Has our current concept of psychiatry outlived its useful purpose? Yes, says just about everyone.
HATERS of the word, paradigm, have Thomas Kuhn to blame. His seminal 1962 publication, The Structure of Scientific Revolutions, is a regular on all manner of Top 100 lists for books that rocked the world. In my line of work, you can't browse a website for five seconds before being paradigmed to death.
Paradigms - The Basics
Forget about the quest for knowledge being an objective inquiry governed by scientists rationally sifting through the facts. That may be their intention, but in reality they are operating within their own particular conceptual frameworks (paradigms) that govern how they think.
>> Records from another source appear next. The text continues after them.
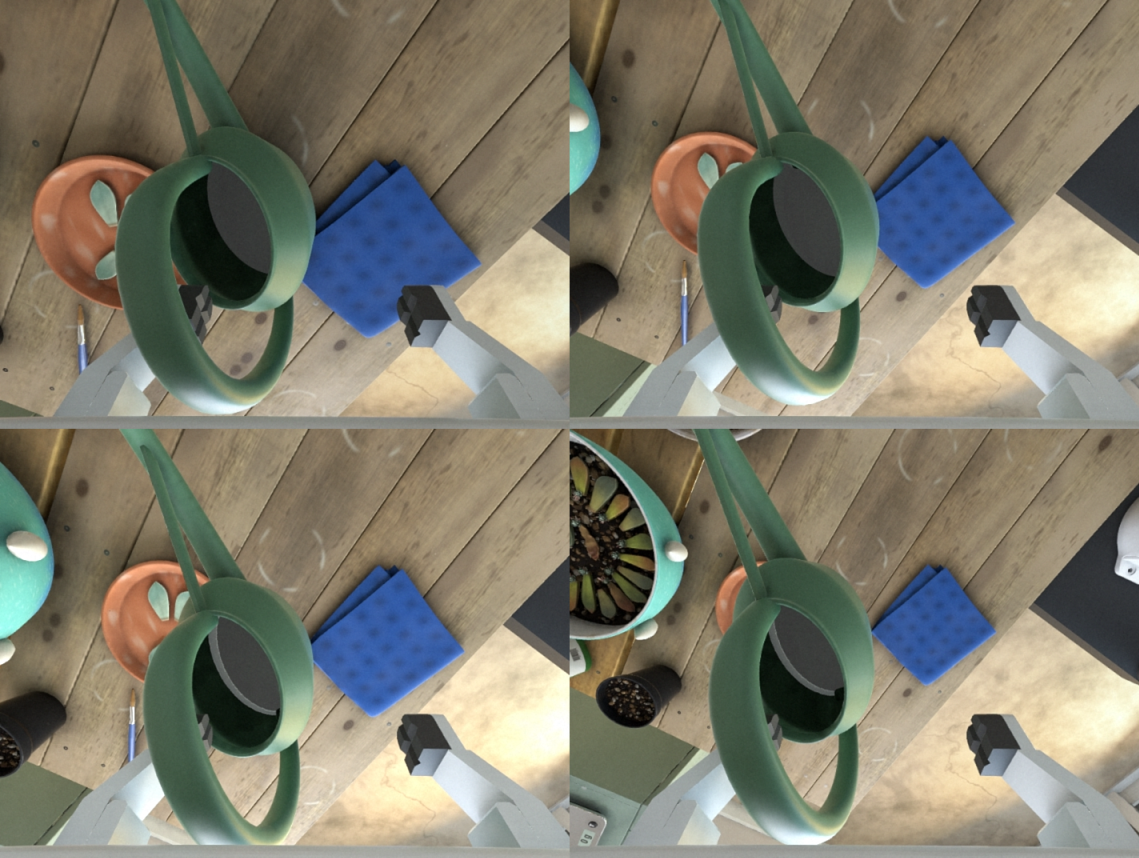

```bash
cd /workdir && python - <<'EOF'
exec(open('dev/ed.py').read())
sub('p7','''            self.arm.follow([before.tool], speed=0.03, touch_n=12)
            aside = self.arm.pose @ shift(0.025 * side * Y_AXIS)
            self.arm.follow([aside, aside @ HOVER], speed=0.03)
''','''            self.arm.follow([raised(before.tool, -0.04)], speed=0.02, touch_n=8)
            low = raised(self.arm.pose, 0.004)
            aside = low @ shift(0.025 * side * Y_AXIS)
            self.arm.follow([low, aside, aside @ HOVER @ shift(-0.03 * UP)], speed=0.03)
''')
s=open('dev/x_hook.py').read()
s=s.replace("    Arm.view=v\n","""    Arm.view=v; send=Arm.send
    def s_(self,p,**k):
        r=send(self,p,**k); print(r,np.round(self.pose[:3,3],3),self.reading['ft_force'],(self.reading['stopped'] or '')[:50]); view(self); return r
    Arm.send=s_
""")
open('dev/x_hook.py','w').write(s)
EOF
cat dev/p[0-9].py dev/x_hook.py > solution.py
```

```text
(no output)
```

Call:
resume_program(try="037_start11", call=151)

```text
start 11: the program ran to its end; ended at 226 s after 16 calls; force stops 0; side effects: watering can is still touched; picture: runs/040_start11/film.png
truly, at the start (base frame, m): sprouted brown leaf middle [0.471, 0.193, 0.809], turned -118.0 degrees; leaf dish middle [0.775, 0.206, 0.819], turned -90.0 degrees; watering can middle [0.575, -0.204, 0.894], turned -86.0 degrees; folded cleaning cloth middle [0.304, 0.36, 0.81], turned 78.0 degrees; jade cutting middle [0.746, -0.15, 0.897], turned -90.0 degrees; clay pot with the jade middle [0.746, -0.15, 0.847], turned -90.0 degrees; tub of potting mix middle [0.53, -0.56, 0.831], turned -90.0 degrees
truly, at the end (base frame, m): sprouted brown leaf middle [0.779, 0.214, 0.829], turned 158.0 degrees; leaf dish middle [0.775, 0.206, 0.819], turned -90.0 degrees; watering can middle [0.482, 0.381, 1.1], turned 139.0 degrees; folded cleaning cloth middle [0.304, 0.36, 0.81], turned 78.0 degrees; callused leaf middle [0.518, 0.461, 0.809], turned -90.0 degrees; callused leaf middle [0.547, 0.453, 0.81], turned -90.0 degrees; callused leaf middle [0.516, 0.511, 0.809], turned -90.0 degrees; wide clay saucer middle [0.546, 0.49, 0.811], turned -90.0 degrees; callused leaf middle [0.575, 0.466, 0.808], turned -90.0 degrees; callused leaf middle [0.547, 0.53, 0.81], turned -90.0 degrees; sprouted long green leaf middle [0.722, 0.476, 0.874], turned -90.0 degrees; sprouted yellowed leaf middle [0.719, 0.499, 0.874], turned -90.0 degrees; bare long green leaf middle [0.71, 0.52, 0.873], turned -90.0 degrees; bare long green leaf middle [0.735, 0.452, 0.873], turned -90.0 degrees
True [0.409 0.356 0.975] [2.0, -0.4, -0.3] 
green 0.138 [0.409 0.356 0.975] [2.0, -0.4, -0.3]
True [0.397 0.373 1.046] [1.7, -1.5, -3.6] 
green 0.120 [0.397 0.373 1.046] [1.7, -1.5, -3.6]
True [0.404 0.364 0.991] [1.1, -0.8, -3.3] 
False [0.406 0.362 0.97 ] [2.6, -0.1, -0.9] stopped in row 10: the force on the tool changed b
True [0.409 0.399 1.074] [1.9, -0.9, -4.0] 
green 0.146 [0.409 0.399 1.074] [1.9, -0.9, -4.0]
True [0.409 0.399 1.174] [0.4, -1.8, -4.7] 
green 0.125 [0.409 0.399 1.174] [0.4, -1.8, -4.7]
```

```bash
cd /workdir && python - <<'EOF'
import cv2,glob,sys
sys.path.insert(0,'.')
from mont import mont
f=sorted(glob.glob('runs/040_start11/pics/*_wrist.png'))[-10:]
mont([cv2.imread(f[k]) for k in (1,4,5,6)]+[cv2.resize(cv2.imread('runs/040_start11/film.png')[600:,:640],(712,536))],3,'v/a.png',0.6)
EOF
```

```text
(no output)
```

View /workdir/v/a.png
Thus, if you are living in an era where the ruling paradigm features the earth at the center of the universe, then your typical 15th century Polish heliocentric firebrand named Copernicus is going to come across as a raving lunatic (okay, make that solaratic).
Ironically, says Kuhn, the 15th century scientific community, such as it was, was perfectly correct in rejecting Copernicus, as Ptolemy's model of the universe still proved a superior predictor of observable planetary motion. Only later, with Galileo and others building on Copernicus, did Ptolemy and his world come crashing down.
During a period of normal scientific development, researchers are working off a shared set of general beliefs, which frees them up for working on specific problems. Anomalous findings either get dismissed or folded into the paradigm. But anomalies have a way of accumulating like unwanted snow. The old guard has a legitimate role as keepers of the paradigm, but history is not on their side.
According to Kuhn, the old and new paradigms are so different that they are "incommensurable." In essence, there is no common ground by which a scientist working within a new paradigm can prove her point based on the assumptions of the old.
Biological Psychiatry Unseats Freud
For an example of worlds in collision: At the 2004 American Psychiatric Association Annual Meeting, I heard Jack Barchas MD of Cornell University and a pioneer in the field of how biochemistry and behavior interact, recount how as a young investigator an early mentor challenged one of his ideas on these grounds: "How is this justified in the writings of Freud?"
Not surprisingly, Freud soon became to psychiatry what Ptolemy became to astronomy. But was Freud getting a raw deal? At the following year's APA, I heard Nobel Laureate Eric Kandel MD state:
"A major need of psychiatry in the future is to put the psychotherapeutic arm of psychiatry on the same solid biological footing as the pharmacological aspect of psychiatry."
Dr Kandel was very much moved by Kay Jamison who said if it wasn't for lithium she would be dead, but that it was really psychotherapy that gave her a coherent view of her life, that allowed her to tie the various strings of her life together.
"We're in a fantastic phase of psychiatric thought," Dr Kandel concluded. "The biology of the mind is the central scientific challenge of the twenty-first century. Molecular genetics and molecular biology, he said, have given us insights that would have been inconceivable 20 or 30 years ago. These advances will revolutionize psychiatry, but hardly eliminate it. Instead, psychiatry will synthesize with molecular biology into what he describes as "the new science of the mind."
Challenging the Biological Psychiatry Paradigm
I first posted the above on my blog, Knowledge is Necessity, in Jan 2010. In a comment, Willa challenged the notion of psychopharmacology on a solid biological footing, noting that in medicine "the paradigms dictate the treatments." Unsuccessful treatments, she said, do not challenge the paradigm. "They simply are problems to be solved within the existing paradigm." Thus unacceptable side effects induce researchers to find new meds rather than lessening the reliance on meds.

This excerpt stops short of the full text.